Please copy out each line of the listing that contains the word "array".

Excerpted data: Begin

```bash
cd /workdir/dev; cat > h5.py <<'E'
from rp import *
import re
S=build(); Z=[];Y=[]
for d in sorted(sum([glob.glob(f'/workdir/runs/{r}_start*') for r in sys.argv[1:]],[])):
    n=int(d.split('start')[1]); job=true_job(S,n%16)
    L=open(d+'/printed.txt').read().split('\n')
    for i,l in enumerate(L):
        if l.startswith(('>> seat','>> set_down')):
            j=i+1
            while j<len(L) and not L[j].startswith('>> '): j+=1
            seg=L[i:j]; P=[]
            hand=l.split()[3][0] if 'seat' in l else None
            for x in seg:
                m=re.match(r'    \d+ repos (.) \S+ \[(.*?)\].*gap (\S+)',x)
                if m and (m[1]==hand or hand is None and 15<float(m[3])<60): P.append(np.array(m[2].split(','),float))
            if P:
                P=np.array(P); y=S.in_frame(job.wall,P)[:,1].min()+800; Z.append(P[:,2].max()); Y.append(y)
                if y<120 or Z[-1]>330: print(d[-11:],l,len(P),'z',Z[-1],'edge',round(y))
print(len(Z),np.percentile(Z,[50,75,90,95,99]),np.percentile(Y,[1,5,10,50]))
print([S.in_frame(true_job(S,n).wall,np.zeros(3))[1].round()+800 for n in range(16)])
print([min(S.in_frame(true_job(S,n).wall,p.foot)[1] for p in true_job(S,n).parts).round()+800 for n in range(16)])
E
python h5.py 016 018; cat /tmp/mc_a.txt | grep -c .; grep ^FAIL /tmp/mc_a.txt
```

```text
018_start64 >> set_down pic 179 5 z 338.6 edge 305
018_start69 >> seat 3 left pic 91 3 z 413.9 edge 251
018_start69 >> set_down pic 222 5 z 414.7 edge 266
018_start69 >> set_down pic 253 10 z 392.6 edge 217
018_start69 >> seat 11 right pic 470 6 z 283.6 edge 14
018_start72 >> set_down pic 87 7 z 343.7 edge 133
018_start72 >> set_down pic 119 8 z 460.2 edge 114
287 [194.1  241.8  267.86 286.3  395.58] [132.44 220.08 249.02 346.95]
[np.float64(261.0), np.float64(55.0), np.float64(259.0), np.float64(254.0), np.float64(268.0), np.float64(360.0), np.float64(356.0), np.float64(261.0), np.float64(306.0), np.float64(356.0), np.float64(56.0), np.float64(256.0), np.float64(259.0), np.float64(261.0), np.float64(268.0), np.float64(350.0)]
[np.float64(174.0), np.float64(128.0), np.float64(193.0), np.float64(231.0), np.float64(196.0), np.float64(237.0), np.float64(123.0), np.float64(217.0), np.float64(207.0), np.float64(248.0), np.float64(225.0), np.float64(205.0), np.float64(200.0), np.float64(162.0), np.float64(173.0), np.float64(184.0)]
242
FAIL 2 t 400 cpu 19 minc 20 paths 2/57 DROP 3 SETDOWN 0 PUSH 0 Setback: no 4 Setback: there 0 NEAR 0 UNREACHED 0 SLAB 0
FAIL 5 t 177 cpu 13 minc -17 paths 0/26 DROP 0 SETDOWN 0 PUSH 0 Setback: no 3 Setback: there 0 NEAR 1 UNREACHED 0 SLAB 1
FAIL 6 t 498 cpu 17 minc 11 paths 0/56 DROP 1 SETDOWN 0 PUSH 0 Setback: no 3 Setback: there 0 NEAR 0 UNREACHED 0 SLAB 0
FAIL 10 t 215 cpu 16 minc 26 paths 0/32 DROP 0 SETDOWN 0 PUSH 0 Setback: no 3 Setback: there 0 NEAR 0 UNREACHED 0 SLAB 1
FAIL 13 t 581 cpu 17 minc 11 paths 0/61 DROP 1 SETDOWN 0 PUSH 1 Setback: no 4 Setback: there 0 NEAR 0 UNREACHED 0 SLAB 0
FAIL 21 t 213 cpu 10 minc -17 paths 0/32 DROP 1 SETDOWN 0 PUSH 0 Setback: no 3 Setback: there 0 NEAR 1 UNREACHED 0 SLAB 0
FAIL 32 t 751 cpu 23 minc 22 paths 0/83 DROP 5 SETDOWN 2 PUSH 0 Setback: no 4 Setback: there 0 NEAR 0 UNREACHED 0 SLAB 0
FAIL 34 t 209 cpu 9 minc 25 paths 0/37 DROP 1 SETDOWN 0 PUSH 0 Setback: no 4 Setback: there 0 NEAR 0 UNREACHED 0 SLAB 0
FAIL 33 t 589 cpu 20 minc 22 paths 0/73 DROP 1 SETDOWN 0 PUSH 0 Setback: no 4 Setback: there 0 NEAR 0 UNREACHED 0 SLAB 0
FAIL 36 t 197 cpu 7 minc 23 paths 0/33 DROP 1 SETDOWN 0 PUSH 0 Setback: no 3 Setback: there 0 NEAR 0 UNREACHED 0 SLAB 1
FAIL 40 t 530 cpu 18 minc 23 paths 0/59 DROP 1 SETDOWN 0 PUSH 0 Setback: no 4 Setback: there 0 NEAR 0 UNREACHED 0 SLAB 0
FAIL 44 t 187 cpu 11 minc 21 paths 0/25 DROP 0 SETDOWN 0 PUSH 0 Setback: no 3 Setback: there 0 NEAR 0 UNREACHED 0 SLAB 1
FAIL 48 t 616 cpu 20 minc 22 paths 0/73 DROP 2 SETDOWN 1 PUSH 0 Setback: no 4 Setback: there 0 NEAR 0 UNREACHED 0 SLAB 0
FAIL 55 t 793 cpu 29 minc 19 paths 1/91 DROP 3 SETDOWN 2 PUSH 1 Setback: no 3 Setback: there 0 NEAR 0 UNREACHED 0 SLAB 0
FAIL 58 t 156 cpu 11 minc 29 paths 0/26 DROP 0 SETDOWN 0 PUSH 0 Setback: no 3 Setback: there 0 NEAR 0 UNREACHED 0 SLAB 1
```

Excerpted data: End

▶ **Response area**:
                if m and (m[1]==hand or hand is None and 15<float(m[3])<60): P.append(np.array(m[2].split(','),float))
                P=np.array(P); y=S.in_frame(job.wall,P)[:,1].min()+800; Z.append(P[:,2].max()); Y.append(y)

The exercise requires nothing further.